The Complete Book Of Fallen Angels

Home > Other > The Complete Book Of Fallen Angels > Page 53
The Complete Book Of Fallen Angels Page 53

by Valmore Daniels


  I needed a guide.

  Father Miles Webber seemed to be the only one who had any answers.

  It was too late to call Hollingsworth and tell him what I’d discovered. The news could wait until the morning.

  Besides, I was so tired my eyes were crossing. I eyed the long couch in the office longingly.

  There was a small throw blanket folded at the end of the couch, and I used it as a pillow.

  Though I’d been awake close to twenty hours, I didn’t think I could slow my thoughts enough to fall asleep.

  * * *

  It came as a complete surprise to me when I woke up early the next morning with Hollingsworth standing over me, a coffee in either hand.

  “Daylight’s wasting,” he said, handing me one of the cups. “We’ve got a long drive ahead of us.”

  * * *

  As we navigated our way out of the city in Vanderburgh’s SUV, I outlined my thoughts. When I finished, Hollingsworth fell silent for a minute.

  Finally, he asked, “How long do you think your father was possessed?”

  “Sometime before my mother died and after I was born.”

  He glanced in my direction. “How do you know?”

  “I remember him telling me he and my mother went skiing one winter when I was still a baby, leaving me with my grandparents for the week. He had an accident and broke his ankle. They had to come home early, and he took a month off work to recuperate. If he had the power to heal himself then, there wouldn’t be a story to tell.”

  “Do you recall anything out of the ordinary that happened around that time?”

  I shook my head. “Not me personally; I was a baby. If there was something unusual, no one mentioned anything to me.”

  “You said you were with your grandparents.” He asked, “On your mother’s side?”

  “Yeah. Why?”

  “You remember I told you Father Webber warned us that we had to capture those who were possessed by Watchers, not kill them?”

  Nodding, I said, “Or else the entity would jump to someone else. They can’t be exorcised back to heaven or hell.”

  “Right.” He pointed his finger as if to punctuate his words. “And the Watcher will jump along bloodlines.”

  I said, “My paternal grandfather died in a car accident a month after I was born.”

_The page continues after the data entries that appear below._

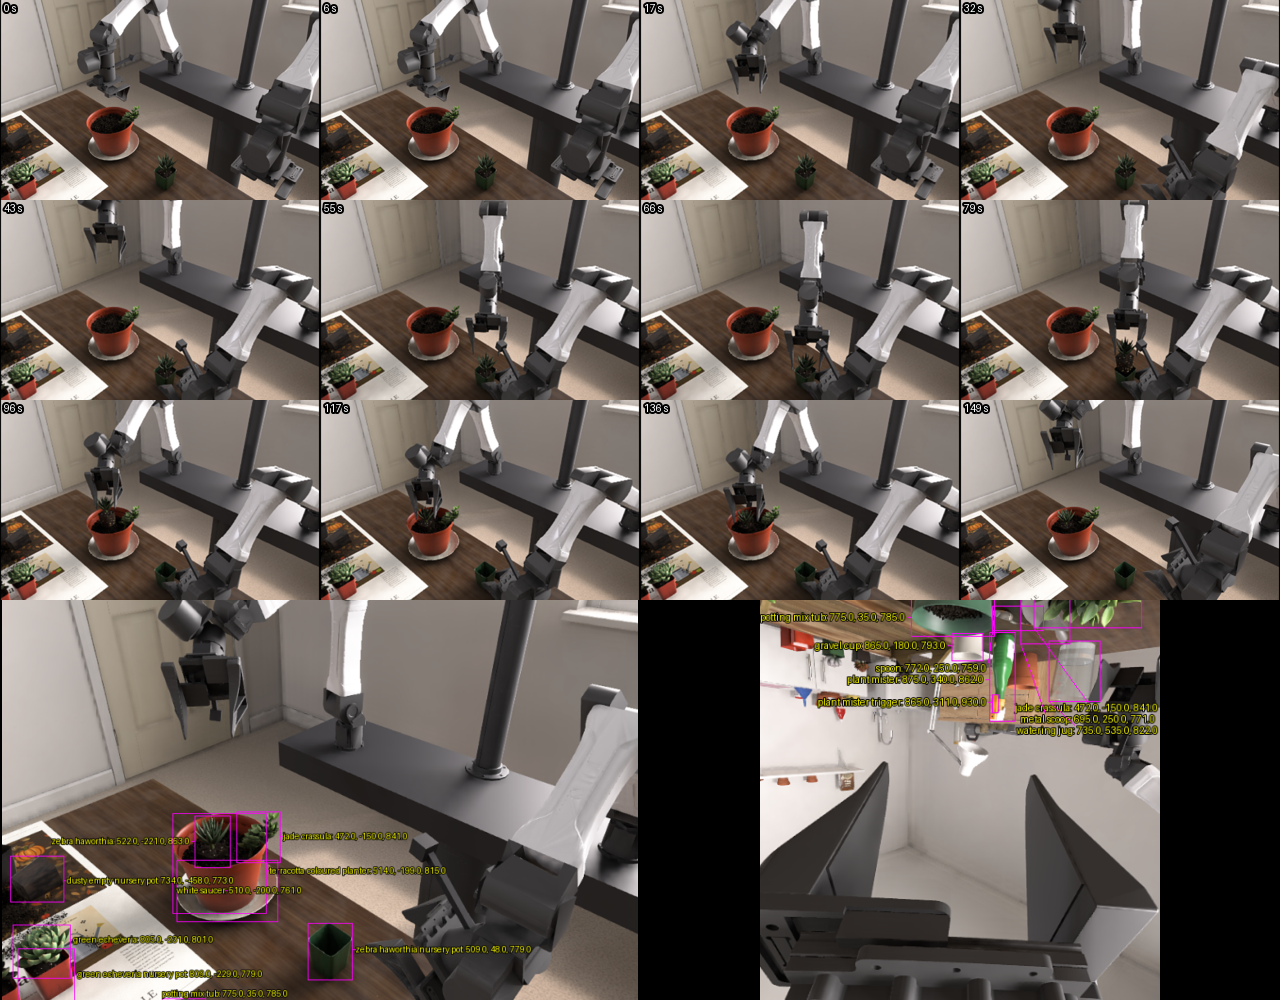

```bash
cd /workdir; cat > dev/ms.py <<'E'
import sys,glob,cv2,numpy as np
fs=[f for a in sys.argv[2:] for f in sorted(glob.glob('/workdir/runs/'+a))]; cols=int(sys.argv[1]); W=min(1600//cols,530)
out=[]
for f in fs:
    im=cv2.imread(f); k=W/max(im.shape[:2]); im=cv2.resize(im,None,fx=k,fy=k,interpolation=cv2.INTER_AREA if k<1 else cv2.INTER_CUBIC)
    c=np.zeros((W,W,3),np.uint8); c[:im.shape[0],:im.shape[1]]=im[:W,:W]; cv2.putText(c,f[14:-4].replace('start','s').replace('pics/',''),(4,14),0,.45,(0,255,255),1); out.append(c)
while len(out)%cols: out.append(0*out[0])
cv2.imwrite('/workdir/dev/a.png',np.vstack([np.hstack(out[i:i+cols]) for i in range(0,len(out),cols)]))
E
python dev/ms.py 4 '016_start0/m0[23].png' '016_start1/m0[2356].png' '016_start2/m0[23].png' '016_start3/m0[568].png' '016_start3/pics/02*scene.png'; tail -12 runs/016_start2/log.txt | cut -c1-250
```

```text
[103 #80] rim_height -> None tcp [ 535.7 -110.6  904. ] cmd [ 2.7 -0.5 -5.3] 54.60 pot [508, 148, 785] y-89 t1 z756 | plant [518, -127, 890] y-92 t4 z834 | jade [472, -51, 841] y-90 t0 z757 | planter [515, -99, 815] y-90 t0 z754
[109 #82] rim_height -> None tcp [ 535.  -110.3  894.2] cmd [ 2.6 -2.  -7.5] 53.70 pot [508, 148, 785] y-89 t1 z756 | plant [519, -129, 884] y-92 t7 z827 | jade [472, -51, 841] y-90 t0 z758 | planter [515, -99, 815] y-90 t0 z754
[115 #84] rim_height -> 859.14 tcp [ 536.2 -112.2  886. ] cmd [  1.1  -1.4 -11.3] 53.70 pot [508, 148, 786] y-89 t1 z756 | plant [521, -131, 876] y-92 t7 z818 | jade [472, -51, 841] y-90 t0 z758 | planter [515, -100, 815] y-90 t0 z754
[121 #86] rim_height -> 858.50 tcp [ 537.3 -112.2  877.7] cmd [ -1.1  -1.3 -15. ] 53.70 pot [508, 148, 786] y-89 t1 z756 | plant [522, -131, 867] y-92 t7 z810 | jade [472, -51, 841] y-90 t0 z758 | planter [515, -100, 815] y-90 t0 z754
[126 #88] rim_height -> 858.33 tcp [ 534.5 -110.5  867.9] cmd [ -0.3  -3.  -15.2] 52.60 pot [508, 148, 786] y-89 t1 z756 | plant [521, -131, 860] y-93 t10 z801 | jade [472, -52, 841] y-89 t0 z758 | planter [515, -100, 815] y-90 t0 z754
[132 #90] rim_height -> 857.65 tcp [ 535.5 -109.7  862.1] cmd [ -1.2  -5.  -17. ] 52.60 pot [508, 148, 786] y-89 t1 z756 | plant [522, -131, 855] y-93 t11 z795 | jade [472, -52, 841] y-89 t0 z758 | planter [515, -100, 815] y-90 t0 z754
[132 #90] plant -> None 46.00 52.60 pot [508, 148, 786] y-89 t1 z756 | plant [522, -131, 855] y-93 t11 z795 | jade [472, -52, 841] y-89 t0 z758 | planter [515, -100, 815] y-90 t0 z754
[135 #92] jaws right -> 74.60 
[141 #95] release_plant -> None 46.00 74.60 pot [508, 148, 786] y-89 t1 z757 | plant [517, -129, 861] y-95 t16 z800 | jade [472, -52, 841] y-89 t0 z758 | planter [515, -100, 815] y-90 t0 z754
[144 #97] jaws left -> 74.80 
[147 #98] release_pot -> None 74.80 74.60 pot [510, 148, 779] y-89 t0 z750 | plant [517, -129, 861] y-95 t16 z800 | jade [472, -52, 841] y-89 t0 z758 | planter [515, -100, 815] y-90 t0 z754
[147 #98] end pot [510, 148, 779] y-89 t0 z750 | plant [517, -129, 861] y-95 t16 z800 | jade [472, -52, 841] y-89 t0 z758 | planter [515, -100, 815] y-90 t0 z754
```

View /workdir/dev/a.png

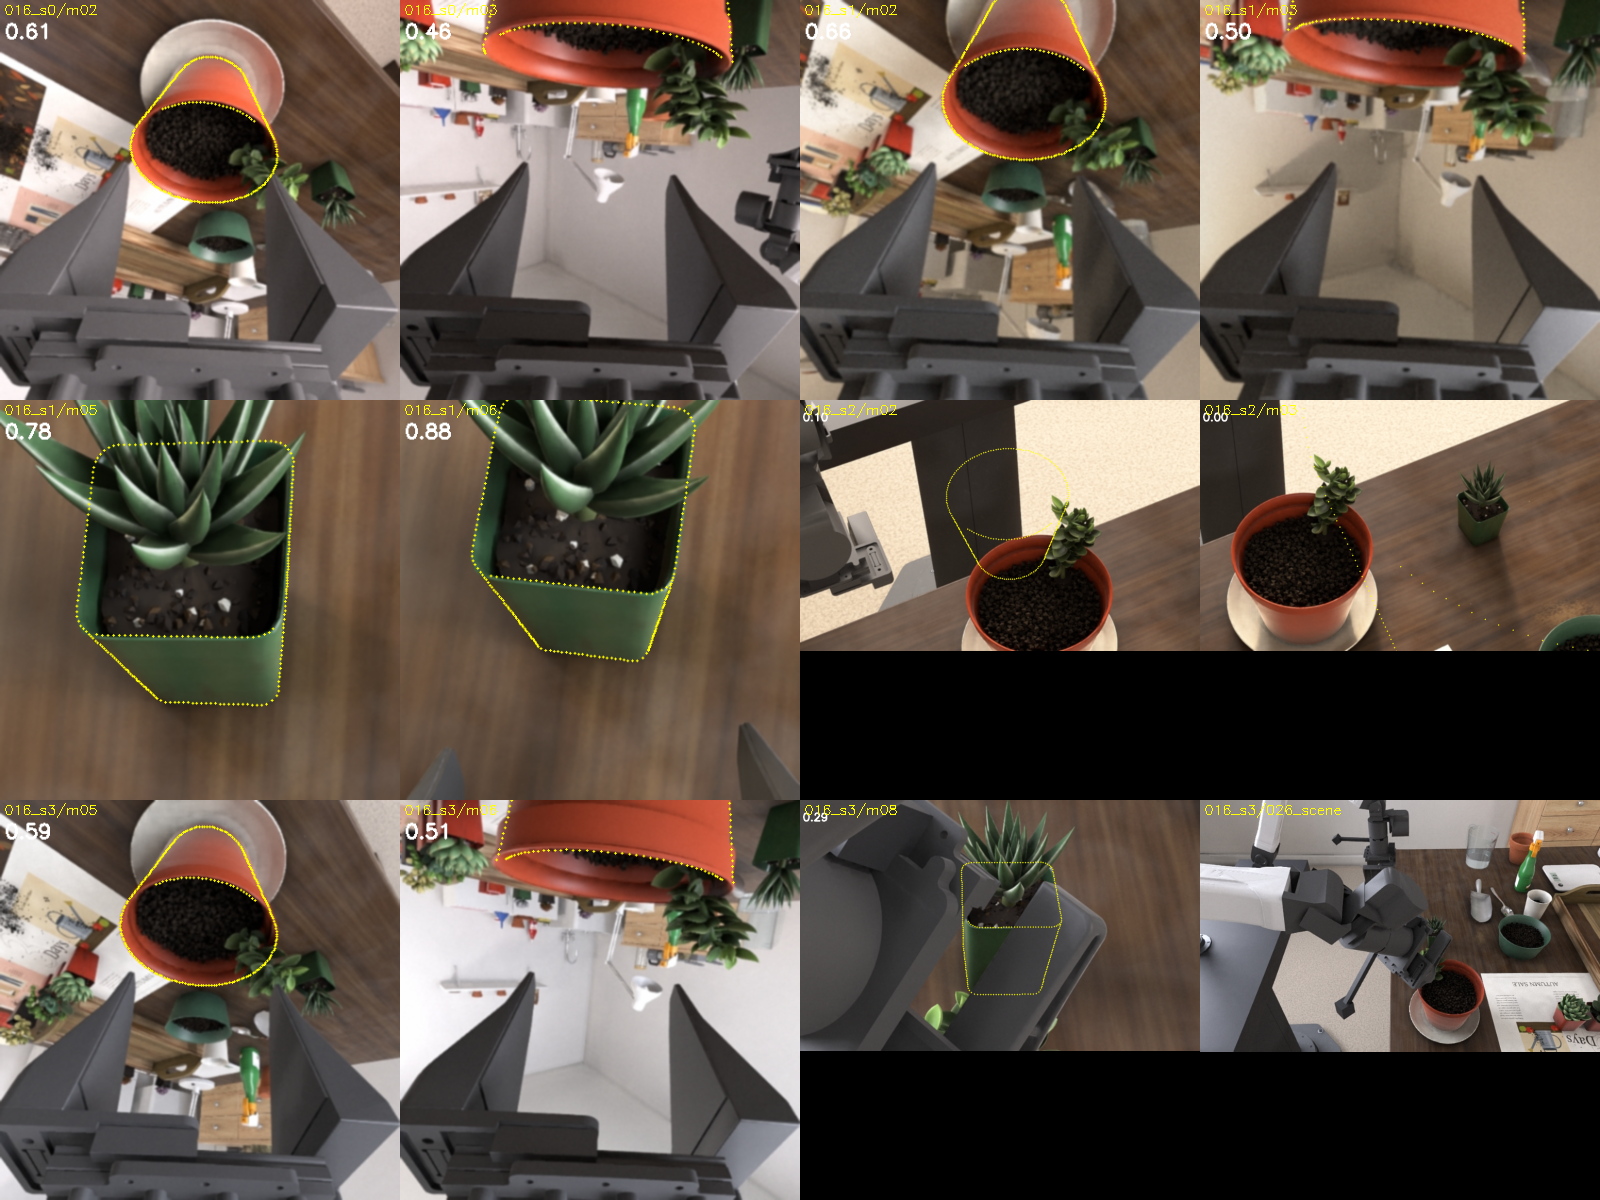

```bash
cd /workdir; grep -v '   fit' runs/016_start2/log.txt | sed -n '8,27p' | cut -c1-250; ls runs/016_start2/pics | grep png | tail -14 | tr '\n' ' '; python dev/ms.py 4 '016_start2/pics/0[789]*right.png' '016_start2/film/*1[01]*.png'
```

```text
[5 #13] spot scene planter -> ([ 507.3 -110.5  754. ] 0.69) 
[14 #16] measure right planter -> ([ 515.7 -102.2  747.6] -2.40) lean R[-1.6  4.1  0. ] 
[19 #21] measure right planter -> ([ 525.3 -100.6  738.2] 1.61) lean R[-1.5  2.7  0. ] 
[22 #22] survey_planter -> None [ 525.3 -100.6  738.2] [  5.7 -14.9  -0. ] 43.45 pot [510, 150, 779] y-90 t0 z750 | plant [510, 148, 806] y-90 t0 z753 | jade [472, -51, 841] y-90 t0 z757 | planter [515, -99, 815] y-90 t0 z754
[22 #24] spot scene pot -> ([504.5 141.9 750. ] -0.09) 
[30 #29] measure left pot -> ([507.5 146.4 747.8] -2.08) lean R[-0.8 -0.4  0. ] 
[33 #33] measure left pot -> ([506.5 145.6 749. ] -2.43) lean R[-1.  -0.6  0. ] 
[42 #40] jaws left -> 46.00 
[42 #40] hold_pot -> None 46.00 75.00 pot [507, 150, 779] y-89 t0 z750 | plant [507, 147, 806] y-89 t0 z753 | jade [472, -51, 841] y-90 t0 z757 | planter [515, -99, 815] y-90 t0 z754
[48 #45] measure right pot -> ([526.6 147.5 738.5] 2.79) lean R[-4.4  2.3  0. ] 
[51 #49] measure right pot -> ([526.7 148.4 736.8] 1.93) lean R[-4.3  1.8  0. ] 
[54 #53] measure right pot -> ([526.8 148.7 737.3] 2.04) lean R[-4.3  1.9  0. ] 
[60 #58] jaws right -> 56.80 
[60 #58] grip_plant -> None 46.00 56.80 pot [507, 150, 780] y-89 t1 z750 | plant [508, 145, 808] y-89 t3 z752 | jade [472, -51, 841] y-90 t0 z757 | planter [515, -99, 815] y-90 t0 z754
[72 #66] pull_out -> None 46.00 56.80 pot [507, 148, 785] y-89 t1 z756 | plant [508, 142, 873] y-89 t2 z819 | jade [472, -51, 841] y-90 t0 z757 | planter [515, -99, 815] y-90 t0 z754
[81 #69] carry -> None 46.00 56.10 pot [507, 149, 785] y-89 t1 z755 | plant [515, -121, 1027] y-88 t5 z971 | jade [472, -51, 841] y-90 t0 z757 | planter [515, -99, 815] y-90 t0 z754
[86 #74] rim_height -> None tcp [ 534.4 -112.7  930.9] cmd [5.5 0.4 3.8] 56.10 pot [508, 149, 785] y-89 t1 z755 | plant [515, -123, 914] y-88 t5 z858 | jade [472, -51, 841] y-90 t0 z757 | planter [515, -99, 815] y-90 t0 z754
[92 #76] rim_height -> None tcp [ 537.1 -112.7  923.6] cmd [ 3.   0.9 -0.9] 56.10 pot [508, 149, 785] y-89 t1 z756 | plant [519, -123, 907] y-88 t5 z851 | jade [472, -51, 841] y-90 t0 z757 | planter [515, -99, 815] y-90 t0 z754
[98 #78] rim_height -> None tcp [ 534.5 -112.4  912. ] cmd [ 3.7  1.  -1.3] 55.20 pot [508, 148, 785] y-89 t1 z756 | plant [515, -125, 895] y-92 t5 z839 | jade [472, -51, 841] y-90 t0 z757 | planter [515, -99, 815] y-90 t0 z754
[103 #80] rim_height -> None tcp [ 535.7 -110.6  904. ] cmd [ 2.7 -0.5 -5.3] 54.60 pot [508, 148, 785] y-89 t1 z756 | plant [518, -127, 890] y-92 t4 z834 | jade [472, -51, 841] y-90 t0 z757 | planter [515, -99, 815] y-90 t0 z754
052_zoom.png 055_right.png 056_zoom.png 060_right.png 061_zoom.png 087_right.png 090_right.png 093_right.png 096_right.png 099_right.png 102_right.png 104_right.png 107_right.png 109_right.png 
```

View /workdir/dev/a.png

  “The question is, how did Lawrence become possessed?” Hollingsworth asked.

  “The stem cells.” I took a long, deep breath. “The host cells take on some of the properties of the DNA that is transferred.”

  “And when he killed your father, he was the closest in proximity.”

  I nodded. “His altered DNA was a closer genetic match to my father’s than mine.” I took a breath. “One thing, though: In all the stories you and Vanderburgh told me about the possessed—” My words came out slow and measured. “—they used the power to commit horrible acts.”

  “Yeah?”

  “So,” I asked, “why didn’t the power affect my father that way?”

  “Didn’t it?”

  I turned toward Hollingsworth sharply. “What?”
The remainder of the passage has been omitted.